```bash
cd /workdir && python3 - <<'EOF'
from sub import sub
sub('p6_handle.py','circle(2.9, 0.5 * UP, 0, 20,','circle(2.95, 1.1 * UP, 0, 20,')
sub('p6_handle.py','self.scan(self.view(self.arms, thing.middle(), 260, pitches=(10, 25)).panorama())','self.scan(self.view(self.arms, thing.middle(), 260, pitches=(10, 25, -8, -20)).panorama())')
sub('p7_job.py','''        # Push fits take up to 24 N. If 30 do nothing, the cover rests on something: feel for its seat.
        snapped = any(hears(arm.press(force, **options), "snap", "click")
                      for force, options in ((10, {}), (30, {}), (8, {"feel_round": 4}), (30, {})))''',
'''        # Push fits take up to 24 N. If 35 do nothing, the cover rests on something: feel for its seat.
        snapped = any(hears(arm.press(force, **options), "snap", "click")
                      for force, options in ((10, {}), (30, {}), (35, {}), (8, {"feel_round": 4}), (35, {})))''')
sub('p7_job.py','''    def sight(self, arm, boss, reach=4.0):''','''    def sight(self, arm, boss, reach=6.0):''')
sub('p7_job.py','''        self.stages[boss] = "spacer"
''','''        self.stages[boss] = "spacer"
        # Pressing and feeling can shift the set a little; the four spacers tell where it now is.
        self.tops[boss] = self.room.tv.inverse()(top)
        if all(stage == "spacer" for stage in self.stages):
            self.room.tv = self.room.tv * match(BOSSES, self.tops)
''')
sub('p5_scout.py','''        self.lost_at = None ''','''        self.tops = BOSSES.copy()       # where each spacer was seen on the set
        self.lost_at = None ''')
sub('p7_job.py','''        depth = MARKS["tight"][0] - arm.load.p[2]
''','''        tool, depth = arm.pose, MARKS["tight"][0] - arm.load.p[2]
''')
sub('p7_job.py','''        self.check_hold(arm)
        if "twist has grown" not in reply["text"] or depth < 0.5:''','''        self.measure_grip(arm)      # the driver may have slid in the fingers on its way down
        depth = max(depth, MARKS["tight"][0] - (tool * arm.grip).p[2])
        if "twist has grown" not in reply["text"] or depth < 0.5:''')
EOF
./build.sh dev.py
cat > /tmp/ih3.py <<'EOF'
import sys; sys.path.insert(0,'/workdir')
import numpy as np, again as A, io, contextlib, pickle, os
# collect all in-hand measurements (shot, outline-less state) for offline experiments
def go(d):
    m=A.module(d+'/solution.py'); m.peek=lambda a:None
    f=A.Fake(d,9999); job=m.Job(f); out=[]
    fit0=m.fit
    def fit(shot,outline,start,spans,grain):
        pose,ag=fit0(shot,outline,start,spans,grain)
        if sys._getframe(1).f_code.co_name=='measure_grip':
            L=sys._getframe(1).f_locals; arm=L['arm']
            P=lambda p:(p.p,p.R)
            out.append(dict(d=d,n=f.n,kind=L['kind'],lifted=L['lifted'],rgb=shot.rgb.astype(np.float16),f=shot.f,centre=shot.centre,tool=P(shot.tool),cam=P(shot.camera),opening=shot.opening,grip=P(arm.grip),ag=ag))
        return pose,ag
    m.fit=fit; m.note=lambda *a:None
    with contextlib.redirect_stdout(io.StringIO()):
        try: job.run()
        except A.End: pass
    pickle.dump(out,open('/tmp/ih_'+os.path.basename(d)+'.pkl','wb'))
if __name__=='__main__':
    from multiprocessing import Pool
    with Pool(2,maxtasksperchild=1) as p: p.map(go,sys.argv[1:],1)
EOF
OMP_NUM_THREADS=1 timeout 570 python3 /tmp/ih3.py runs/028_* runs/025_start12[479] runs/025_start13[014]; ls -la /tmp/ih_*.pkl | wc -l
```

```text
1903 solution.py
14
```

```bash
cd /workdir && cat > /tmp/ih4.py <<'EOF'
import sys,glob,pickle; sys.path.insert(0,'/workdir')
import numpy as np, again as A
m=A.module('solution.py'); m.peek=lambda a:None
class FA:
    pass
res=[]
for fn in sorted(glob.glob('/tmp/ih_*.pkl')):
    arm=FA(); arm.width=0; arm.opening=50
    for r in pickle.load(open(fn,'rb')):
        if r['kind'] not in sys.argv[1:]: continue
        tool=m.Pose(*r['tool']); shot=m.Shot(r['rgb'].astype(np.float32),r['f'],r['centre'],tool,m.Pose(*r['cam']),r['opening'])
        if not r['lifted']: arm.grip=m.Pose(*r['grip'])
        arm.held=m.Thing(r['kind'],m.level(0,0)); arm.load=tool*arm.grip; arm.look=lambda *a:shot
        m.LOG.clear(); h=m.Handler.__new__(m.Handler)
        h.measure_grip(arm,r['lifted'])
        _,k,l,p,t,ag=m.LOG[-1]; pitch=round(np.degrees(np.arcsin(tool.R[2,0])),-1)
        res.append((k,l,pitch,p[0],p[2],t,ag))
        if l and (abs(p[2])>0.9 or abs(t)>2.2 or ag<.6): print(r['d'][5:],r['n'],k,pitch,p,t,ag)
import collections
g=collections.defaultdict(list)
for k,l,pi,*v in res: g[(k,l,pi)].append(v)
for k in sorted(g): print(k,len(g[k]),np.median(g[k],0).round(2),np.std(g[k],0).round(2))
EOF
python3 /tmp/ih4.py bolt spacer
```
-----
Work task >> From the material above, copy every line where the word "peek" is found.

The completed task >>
    m=A.module(d+'/solution.py'); m.peek=lambda a:None
m=A.module('solution.py'); m.peek=lambda a:None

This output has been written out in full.